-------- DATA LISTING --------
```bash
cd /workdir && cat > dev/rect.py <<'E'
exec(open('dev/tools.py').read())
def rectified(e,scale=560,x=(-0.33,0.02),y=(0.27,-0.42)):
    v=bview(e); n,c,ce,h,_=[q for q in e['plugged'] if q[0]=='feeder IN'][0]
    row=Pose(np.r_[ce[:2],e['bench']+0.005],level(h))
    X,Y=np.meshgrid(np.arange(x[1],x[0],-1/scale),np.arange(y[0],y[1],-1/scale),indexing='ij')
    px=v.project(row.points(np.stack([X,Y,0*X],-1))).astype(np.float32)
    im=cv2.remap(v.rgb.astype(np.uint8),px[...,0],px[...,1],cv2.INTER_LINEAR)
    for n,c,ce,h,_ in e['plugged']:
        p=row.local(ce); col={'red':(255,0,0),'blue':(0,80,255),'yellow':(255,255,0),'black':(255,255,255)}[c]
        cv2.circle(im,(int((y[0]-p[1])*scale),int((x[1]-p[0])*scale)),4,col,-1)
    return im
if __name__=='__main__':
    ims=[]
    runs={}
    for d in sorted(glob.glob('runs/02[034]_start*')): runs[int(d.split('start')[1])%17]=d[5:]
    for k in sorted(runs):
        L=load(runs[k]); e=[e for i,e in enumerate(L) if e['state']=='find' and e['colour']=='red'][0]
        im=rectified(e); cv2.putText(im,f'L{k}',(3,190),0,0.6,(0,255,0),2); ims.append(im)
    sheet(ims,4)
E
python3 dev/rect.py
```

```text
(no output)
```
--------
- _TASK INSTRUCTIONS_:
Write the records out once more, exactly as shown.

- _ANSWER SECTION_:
```bash
cd /workdir && cat > dev/rect.py <<'E'
exec(open('dev/tools.py').read())
def rectified(e,scale=560,x=(-0.33,0.02),y=(0.27,-0.42)):
    v=bview(e); n,c,ce,h,_=[q for q in e['plugged'] if q[0]=='feeder IN'][0]
    row=Pose(np.r_[ce[:2],e['bench']+0.005],level(h))
    X,Y=np.meshgrid(np.arange(x[1],x[0],-1/scale),np.arange(y[0],y[1],-1/scale),indexing='ij')
    px=v.project(row.points(np.stack([X,Y,0*X],-1))).astype(np.float32)
    im=cv2.remap(v.rgb.astype(np.uint8),px[...,0],px[...,1],cv2.INTER_LINEAR)
    for n,c,ce,h,_ in e['plugged']:
        p=row.local(ce); col={'red':(255,0,0),'blue':(0,80,255),'yellow':(255,255,0),'black':(255,255,255)}[c]
        cv2.circle(im,(int((y[0]-p[1])*scale),int((x[1]-p[0])*scale)),4,col,-1)
    return im
if __name__=='__main__':
    ims=[]
    runs={}
    for d in sorted(glob.glob('runs/02[034]_start*')): runs[int(d.split('start')[1])%17]=d[5:]
    for k in sorted(runs):
        L=load(runs[k]); e=[e for i,e in enumerate(L) if e['state']=='find' and e['colour']=='red'][0]
        im=rectified(e); cv2.putText(im,f'L{k}',(3,190),0,0.6,(0,255,0),2); ims.append(im)
    sheet(ims,4)
E
python3 dev/rect.py
```

```text
(no output)
```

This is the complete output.